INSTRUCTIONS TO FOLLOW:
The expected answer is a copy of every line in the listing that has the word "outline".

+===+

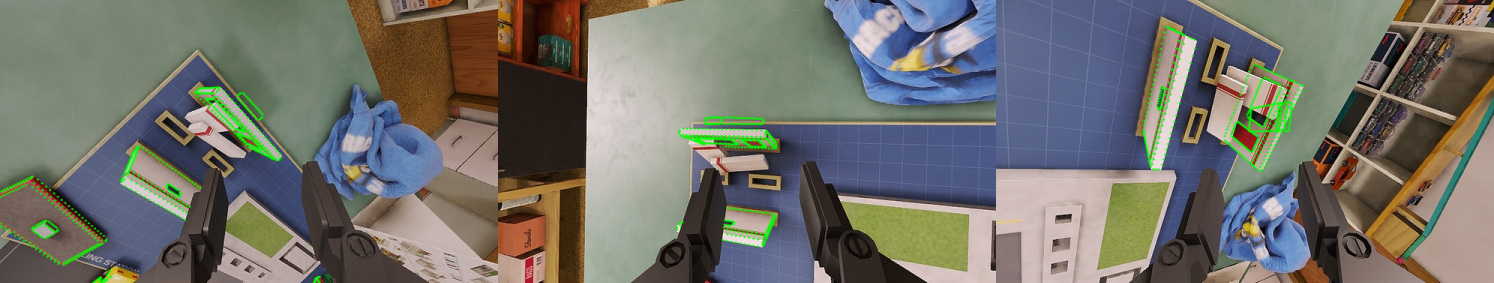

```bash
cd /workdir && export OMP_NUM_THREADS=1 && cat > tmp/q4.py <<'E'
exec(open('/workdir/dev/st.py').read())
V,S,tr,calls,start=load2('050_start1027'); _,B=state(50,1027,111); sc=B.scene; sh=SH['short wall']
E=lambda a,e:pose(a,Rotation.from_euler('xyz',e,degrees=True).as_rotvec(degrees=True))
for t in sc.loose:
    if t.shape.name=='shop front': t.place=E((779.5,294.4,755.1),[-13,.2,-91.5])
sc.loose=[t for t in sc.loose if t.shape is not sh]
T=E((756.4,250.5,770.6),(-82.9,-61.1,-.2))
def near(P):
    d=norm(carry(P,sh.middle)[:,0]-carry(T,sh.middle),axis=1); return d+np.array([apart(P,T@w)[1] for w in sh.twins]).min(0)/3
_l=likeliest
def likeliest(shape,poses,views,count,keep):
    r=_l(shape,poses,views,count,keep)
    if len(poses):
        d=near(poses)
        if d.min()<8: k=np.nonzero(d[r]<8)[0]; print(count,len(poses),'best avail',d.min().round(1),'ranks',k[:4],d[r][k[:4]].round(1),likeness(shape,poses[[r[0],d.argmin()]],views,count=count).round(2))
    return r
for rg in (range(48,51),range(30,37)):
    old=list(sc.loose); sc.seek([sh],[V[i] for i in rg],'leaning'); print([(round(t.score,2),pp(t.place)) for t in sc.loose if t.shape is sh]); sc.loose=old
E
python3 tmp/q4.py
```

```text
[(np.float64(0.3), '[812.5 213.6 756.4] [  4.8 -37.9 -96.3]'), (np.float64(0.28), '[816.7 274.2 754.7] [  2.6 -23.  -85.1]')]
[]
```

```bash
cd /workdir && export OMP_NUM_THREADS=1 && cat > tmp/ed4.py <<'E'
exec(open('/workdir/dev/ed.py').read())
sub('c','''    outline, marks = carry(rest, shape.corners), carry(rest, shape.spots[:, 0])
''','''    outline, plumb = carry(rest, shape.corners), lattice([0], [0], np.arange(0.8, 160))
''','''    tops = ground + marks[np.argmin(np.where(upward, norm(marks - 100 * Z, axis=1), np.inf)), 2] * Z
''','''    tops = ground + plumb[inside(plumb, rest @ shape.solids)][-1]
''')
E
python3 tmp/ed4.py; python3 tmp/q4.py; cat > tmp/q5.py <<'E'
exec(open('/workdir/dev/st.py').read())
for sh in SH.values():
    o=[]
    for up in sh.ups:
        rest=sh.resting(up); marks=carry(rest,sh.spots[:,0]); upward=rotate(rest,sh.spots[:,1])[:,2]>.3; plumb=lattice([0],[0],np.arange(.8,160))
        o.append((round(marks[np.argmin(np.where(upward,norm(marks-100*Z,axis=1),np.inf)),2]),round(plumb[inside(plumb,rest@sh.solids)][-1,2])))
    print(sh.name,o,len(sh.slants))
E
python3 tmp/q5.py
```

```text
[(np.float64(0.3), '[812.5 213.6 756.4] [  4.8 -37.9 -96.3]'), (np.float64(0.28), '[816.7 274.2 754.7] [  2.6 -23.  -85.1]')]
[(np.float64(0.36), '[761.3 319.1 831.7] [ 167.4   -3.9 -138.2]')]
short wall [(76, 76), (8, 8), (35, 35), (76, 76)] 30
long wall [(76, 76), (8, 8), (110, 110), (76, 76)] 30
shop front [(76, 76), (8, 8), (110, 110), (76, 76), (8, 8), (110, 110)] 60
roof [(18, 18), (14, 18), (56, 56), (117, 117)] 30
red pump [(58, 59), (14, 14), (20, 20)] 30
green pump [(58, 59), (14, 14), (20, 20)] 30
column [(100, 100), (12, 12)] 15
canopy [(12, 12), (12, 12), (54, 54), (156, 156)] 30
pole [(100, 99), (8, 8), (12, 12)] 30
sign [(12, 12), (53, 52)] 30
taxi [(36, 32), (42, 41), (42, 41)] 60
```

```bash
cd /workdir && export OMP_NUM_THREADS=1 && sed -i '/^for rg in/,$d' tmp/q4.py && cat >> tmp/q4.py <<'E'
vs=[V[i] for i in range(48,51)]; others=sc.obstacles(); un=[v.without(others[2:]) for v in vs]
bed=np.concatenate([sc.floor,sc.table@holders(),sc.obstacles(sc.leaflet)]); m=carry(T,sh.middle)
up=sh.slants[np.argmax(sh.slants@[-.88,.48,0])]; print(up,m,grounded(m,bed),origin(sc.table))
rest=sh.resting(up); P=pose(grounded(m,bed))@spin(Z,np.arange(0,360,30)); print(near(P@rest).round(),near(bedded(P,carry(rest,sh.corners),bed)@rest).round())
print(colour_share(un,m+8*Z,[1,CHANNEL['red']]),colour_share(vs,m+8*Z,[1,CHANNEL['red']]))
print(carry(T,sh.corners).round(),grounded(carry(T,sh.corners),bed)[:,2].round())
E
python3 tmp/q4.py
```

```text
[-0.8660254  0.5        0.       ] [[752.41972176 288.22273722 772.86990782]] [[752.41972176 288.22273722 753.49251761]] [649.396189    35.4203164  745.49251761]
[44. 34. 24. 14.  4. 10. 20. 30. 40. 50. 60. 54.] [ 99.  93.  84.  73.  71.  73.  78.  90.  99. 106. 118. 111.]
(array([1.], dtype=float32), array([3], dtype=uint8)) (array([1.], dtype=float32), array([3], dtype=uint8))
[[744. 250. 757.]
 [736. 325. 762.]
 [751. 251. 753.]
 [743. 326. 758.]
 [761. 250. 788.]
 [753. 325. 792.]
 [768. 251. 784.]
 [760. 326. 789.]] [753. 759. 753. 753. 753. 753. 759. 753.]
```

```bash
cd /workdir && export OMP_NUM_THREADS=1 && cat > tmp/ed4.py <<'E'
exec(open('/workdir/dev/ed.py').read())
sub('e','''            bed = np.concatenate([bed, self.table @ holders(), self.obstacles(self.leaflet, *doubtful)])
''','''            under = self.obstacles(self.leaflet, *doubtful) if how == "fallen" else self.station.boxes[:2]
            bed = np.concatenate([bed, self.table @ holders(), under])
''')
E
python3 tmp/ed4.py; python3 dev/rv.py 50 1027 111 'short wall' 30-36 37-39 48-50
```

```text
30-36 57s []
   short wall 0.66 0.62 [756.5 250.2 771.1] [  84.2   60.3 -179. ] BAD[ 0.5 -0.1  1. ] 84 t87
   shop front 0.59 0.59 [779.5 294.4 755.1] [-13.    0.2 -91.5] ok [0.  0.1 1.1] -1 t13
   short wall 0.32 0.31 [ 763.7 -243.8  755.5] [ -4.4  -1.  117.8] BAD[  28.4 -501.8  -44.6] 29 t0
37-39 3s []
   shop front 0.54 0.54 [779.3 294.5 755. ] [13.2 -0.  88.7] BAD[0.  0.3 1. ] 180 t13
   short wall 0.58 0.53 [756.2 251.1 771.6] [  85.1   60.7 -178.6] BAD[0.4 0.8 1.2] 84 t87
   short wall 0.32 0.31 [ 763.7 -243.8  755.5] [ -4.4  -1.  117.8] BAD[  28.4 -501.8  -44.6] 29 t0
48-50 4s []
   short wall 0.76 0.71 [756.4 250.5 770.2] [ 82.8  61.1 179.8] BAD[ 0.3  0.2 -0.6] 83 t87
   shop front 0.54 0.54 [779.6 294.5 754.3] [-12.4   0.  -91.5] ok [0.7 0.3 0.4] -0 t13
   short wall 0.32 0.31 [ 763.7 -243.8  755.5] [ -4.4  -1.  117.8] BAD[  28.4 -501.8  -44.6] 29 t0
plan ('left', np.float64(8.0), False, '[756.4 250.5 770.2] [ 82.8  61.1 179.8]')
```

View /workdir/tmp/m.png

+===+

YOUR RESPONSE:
sub('c','''    outline, marks = carry(rest, shape.corners), carry(rest, shape.spots[:, 0])
''','''    outline, plumb = carry(rest, shape.corners), lattice([0], [0], np.arange(0.8, 160))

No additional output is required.